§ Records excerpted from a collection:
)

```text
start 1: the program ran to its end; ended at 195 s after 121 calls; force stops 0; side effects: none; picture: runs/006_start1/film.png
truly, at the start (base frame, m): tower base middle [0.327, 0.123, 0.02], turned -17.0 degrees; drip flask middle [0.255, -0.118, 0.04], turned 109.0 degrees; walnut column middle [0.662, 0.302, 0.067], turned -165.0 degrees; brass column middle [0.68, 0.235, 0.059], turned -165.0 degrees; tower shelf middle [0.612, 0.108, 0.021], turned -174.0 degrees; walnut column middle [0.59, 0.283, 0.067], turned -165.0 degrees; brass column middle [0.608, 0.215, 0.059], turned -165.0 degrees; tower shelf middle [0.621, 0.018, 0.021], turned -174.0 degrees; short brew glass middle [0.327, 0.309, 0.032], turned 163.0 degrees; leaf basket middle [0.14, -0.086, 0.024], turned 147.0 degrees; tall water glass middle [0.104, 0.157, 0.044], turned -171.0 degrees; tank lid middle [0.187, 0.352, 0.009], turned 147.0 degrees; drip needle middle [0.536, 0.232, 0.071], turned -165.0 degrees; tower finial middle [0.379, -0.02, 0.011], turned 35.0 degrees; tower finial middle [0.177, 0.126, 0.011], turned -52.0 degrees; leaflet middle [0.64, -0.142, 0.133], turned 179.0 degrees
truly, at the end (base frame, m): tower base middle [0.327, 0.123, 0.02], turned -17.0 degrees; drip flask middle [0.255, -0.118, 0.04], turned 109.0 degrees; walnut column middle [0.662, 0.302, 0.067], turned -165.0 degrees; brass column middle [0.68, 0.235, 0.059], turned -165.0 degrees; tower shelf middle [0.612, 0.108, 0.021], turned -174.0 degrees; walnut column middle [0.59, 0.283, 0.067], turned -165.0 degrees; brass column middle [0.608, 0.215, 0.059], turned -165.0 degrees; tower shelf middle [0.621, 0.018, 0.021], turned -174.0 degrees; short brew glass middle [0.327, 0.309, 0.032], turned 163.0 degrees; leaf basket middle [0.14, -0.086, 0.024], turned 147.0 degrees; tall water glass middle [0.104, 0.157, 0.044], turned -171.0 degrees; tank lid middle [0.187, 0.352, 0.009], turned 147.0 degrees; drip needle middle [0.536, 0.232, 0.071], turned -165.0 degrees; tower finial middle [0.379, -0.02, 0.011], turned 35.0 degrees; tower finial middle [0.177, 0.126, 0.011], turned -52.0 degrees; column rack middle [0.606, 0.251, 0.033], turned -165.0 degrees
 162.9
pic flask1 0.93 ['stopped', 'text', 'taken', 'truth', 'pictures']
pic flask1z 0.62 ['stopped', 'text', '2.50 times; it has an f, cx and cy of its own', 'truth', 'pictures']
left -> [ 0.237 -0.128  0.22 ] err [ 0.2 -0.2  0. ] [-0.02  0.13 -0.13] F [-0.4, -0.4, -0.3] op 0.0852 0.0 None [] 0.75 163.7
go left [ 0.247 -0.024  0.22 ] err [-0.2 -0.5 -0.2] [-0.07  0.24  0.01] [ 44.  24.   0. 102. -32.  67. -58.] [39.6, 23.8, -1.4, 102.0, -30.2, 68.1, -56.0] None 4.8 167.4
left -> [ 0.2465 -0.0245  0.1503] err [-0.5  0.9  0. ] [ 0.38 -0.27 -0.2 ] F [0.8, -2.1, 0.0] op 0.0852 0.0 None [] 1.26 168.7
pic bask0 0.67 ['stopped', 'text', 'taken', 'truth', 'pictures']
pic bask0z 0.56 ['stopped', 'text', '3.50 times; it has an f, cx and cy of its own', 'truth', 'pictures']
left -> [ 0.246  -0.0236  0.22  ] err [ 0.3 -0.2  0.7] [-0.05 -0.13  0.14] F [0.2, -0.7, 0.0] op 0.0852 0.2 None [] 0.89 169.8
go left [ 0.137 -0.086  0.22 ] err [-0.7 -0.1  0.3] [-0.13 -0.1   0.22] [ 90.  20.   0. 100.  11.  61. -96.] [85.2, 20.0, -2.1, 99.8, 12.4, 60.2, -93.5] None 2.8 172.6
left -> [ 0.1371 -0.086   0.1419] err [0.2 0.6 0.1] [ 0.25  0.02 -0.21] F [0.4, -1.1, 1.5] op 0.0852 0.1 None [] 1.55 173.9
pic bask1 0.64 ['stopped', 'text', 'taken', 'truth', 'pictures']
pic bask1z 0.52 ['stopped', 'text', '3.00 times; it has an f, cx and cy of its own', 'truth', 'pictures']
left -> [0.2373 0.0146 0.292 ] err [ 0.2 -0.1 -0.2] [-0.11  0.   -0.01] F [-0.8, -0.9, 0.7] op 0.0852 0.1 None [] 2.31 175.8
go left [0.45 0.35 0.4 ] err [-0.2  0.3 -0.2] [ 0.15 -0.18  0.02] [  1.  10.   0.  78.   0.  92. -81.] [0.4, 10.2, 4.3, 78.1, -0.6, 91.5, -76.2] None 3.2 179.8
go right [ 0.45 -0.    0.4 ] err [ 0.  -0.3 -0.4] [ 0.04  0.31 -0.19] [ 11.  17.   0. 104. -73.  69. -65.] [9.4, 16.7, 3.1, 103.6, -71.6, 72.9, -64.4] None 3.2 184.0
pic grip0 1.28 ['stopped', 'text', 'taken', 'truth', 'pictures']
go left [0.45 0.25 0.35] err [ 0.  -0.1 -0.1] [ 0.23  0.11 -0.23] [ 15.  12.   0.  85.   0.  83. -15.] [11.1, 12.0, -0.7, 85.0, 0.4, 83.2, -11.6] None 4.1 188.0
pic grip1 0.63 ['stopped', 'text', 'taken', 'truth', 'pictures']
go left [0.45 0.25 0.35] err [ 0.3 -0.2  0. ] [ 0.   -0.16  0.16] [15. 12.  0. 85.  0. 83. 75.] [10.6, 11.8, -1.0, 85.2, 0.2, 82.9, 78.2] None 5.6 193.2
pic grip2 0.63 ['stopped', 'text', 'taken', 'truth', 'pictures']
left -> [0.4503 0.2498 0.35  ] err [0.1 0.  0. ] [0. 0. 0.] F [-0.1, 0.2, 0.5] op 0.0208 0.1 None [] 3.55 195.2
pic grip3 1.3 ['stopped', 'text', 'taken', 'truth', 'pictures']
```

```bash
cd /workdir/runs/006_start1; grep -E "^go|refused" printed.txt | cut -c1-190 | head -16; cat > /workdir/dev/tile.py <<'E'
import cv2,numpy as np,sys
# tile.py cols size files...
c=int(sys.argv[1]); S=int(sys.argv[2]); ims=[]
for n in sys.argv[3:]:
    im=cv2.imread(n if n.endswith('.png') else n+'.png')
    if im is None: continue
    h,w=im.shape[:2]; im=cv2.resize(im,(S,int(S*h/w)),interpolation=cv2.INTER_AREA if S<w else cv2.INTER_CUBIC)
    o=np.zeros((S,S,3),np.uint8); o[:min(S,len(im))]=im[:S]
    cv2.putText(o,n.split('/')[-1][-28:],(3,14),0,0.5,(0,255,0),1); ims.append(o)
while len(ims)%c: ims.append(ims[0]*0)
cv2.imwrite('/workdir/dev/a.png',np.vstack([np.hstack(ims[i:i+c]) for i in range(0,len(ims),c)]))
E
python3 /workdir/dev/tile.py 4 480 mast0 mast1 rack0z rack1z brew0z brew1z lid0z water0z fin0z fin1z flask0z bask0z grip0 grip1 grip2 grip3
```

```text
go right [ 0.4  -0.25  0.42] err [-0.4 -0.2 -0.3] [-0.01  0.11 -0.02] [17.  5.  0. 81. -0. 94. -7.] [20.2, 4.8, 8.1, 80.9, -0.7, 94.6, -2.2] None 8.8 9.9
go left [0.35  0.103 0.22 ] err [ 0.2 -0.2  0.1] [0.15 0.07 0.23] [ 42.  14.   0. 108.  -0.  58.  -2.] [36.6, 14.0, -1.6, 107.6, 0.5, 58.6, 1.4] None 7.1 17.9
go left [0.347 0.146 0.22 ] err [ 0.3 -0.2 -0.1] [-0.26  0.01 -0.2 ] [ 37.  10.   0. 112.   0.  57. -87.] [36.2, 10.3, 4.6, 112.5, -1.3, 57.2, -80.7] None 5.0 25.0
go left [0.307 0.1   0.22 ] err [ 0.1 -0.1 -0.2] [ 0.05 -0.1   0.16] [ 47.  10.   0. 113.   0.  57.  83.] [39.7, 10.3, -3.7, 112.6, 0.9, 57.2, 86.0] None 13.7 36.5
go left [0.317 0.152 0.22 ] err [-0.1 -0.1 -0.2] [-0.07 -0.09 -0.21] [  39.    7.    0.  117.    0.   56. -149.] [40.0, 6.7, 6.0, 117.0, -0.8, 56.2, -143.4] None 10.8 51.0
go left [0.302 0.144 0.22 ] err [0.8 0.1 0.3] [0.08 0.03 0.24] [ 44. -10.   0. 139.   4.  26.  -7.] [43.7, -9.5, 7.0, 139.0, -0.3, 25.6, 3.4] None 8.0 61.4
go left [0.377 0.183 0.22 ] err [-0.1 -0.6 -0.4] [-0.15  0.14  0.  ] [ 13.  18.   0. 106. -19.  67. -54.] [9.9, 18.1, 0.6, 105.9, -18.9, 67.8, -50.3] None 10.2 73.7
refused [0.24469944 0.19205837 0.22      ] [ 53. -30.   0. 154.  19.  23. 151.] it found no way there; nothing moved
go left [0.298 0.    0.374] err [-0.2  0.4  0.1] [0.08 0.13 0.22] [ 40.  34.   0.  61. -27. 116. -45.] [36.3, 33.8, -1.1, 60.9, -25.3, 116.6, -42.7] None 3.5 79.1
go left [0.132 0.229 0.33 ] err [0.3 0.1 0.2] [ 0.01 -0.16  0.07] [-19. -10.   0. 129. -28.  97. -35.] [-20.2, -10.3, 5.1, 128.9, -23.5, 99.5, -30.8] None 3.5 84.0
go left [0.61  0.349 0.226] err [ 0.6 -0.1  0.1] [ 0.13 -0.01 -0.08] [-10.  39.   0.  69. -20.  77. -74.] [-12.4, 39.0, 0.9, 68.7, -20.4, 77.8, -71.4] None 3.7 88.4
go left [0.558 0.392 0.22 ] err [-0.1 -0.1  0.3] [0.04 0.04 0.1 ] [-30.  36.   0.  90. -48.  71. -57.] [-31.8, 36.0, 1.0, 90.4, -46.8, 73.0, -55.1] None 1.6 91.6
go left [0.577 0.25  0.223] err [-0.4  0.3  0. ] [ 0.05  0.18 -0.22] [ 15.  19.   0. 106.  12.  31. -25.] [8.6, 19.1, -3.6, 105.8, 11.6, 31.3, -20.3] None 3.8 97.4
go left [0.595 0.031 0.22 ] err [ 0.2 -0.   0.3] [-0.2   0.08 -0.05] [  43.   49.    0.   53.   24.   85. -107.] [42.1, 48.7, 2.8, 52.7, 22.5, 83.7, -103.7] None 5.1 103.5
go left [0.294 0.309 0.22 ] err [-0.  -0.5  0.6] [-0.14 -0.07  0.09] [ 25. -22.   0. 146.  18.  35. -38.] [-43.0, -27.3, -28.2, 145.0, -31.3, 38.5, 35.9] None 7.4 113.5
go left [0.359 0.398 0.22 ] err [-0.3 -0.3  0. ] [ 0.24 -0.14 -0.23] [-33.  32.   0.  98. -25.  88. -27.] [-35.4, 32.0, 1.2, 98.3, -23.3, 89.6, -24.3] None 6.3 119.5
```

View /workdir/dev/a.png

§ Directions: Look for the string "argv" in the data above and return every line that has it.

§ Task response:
c=int(sys.argv[1]); S=int(sys.argv[2]); ims=[]
for n in sys.argv[3:]:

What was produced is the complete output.